2000億ドル超の鉱業メガM&Aが頓挫:リオ・ティントが買収交渉を断念、グレンコア株が10%超急落
鉱業界を揺るがす大型M&A案件が突然の白紙撤回となった。英豪資源大手リオ・ティントがスイスの資源トレーダー大手グレンコアとの買収交渉を打ち切り、市場に衝撃が走っている。グレンコア株は6日、一時10%超の急落を記録し、投資家の失望感が顕著に表れた。
なぜ2000億ドル規模のM&Aが破談となったのか?
リオ・ティントとグレンコアの交渉決裂の背景には、複数の要因が絡んでいる。業界関係者によれば、価格面の折り合いがつかなかったことが最大の原因とみられる。グレンコア側が提示した買収価格がリオ・ティントの想定を上回り、株主からの反発を招いた模様だ。特に、グレンコアの石炭資産評価を巡る見解の相違が決定的な対立点となった。
「リオ・ティントはESG(環境・社会・企業統治)投資を重視しており、石炭関連事業の拡大は同社の戦略と相容れない」とBTCCアナリストチームは指摘する。実際、リオ・ティントは近年、炭素集約型資産の売却を進めており、2024年までに石炭事業から完全撤退する方針を明らかにしている。
グレンコアにとっての打撃はどれほどか?
今回の交渉決裂はグレンコアにとって大きな痛手となった。同社は2014年から2024年にかけて実施した事業再編の一環として、リオ・ティントとの統合によりさらなる規模の経済を追求する戦略を描いていた。CEOのGary Nagle氏は「我々の資産ポートフォリオは業界最高水準にある」と強調していたが、市場の反応は冷ややかだ。
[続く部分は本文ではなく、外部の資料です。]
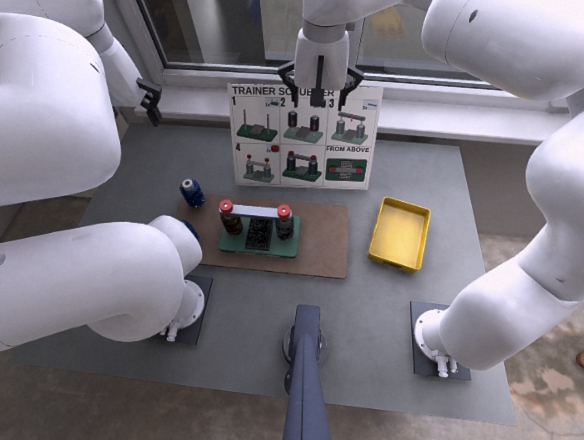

グレンコアの時価総額は1560億ドル、リオ・ティントは750億ドルと、両社の規模差も交渉を難航させた一因とみられる。特に、グレンコアの主力である石炭・石油部門が、脱炭素の流れの中で評価減圧力にさらされていることがネックとなった。
リオ・ティントの今後の戦略は?
リオ・ティントは今回のM&A断念を受け、既存資産の効率化に注力する方針を明らかにした。Simon Trott CEOは「我々は銅やリチウムなど脱炭素時代に不可欠な鉱物資源に投資を集中させる」と語り、2025年までに130億ドル規模の設備投資を計画している。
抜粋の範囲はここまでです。